Wer den Titel samt Untertitel liest, erwartet unwillkürlich eine Geschichte des mit dem Wiener Kongress beginnenden politischen Ringens um die außen- und innenpolitische Neugestaltung Europas. Man erwartet eine Darstellung der Versuche konservativ-reaktionärer Kräfte, die Errungenschaften der Französischen Revolution zurückzudrängen oder einzuhegen, sowie jener Entwicklung, die unter anderem über die Etappen von 1830 und 1840 hin zu nationalen und Verfassungsforderungen bis zur Revolution von 1848/49 führte.
Umso mehr überrascht es, wenn vom Wiener Kongress (von beiläufigen Bemerkungen abgesehen) gar keine Rede ist, in den ersten hundert Seiten ein großer Bogen um jede Art politischer Geschichte geschlagen wird und sich die Darstellung keineswegs an die vorgegebenen 35 Jahre gebunden sieht. Der Autor fühlt sich offenbar weniger einem durch den Titel suggerierten politischen als vielmehr einem ganzheitlichen Ansatz verpflichtet. Dieser lässt ihn erst ausführlich auf sozioökonomische, kulturelle und ideengeschichtliche Aspekte zu sprechen kommen, bevor er sich Institutionen wie Staat und Verwaltung sowie dem Handeln politischer Akteure widmet.
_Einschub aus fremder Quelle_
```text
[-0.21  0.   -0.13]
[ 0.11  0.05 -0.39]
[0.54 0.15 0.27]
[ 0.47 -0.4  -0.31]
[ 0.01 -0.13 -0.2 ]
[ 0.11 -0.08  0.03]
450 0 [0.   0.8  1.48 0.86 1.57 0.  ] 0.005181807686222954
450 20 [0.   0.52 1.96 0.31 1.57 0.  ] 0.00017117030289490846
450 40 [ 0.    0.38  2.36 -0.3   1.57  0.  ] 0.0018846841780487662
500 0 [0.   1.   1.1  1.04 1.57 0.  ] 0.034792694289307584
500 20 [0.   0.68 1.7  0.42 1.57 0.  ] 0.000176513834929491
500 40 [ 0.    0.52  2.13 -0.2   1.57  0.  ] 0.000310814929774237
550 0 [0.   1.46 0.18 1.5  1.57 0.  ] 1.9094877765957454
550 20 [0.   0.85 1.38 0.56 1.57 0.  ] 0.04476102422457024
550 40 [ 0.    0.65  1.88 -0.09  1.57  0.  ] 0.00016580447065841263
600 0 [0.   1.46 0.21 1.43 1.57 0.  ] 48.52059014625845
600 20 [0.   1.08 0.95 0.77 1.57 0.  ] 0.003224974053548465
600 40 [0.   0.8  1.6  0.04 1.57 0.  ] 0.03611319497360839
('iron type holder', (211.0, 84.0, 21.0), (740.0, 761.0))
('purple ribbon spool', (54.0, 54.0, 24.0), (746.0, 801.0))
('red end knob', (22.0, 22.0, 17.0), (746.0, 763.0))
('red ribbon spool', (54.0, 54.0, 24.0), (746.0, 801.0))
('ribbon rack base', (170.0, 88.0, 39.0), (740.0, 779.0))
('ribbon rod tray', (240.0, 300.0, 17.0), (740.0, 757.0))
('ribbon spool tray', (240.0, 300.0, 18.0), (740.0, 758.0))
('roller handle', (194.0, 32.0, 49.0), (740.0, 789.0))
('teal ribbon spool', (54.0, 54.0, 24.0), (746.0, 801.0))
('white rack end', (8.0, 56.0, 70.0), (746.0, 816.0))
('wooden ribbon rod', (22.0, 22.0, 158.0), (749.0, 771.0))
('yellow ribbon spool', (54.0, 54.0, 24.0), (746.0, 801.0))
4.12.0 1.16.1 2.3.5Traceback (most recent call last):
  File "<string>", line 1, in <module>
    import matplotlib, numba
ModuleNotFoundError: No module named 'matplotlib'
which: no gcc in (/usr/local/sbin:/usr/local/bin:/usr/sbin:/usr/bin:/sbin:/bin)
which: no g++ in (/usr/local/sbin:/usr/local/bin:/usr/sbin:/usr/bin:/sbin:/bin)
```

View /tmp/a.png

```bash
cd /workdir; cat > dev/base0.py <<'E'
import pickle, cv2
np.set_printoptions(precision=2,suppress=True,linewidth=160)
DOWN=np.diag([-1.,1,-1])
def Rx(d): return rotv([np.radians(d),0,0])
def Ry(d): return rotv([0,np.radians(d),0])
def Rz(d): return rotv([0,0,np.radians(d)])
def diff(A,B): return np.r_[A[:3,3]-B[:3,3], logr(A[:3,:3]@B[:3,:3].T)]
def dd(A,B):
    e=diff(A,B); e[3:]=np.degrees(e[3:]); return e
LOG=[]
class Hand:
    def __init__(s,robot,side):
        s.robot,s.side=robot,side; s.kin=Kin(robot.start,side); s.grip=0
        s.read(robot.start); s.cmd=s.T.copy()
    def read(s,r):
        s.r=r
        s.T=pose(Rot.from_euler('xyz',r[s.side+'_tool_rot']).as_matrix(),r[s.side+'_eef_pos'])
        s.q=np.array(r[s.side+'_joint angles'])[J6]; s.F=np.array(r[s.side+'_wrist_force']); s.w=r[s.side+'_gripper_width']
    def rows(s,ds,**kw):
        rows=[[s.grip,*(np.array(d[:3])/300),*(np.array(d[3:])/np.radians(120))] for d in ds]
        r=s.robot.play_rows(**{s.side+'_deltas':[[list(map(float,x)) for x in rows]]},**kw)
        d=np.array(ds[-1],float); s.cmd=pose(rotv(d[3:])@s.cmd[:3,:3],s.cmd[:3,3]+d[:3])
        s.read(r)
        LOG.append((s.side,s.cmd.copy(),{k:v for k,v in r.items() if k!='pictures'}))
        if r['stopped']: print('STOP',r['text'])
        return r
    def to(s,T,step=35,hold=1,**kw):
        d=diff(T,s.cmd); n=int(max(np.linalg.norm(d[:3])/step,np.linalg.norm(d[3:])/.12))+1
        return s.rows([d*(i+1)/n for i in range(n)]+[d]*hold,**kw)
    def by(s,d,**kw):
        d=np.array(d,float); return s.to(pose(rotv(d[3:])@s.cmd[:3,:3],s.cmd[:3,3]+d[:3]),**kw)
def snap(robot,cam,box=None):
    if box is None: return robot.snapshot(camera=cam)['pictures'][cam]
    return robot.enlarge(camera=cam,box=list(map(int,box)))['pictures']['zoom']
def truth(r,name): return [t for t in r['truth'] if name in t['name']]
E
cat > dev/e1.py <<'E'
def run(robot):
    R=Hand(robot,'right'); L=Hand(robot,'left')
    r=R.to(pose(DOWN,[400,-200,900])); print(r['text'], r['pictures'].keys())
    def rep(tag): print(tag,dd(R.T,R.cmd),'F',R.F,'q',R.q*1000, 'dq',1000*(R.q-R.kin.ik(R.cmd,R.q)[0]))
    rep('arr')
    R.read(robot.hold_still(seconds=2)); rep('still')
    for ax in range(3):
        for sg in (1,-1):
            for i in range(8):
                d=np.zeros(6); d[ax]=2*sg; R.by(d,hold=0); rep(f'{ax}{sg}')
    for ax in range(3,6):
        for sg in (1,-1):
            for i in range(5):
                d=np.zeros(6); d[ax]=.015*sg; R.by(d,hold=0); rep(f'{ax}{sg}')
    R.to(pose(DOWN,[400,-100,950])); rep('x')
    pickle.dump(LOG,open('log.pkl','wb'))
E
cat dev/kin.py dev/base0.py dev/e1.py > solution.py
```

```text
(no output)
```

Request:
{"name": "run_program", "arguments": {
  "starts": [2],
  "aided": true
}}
So berichten die ersten Kapitel über demografisches Wachstum, daraus resultierende Migrationsprozesse und Lebensbedingungen wie den Arbeitsalltag und Ernährungsgewohnheiten in Europa seit 1750. Der Leser erfährt manches über Krankheiten und deren Therapiemöglichkeiten ebenso wie über den allmählich einsetzenden Wandel von einer noch agrarisch dominierten Wirtschaft hin zur Industrialisierung mit ihren sozialen Schattenseiten. Der Aufstieg der Eisenbahn zum zentralen Wirtschaftsfaktor wie Katalysator von Kommunikation und Verkehr ist nachzulesen, ebenso wie die gesellschaftliche Rollenzuweisung nach Geschlechtszugehörigkeit, wo dem Mann, erkennbar schon an der Kleidung, die Sphäre der Öffentlichkeit, der Frau jedoch die des Heimes zugewiesen war. Dort war sie, deren Äußeres gerade nicht zweckmäßig, sondern verspielt und schutzbedürftig wirken sollte, verantwortlich für Stil und Harmonie, was sich im Klavierspiel der Bürgersgattin und höheren Tochter verkörperte. Die hypokrite Sexualmoral des Bürgertums ließ neben der romantischen Emphase das Bordellwesen neu erblühen. Aus diesen Niederungen des Alltags schwingt sich die Darstellung sodann auf zum Höhenkamm:
Entsprechend einem traditionellen Kulturbegriff widmet Brandt Religion, Bildung und den "schönen Künsten" ein ausführliches Kapitel, das streckenweise an literatur- oder kunst- beziehungsweise musikgeschichtliche Abhandlungen gemahnt.
Im Stile einer Ideengeschichte geht Brandt sodann den Ursprüngen von Liberalismus, Sozialismus und Konservatismus nach, um sich schließlich dem Phänomen von Nation und Nationalismus zuzuwenden, welches als das eigentliche Signum des 19. Jahrhunderts eine besondere Betrachtung rechtfertige. Erst jetzt kommt Brandt auf die staatliche Verfasstheit einzelner Länder zu sprechen, die er je nach Relevanz der Volksvertretung zu Gruppen bündelt. Den nach sozialökonomischen Krisen aufkommenden europaweiten Revolutionsbewegungen ist das letzte Kapitel gewidmet.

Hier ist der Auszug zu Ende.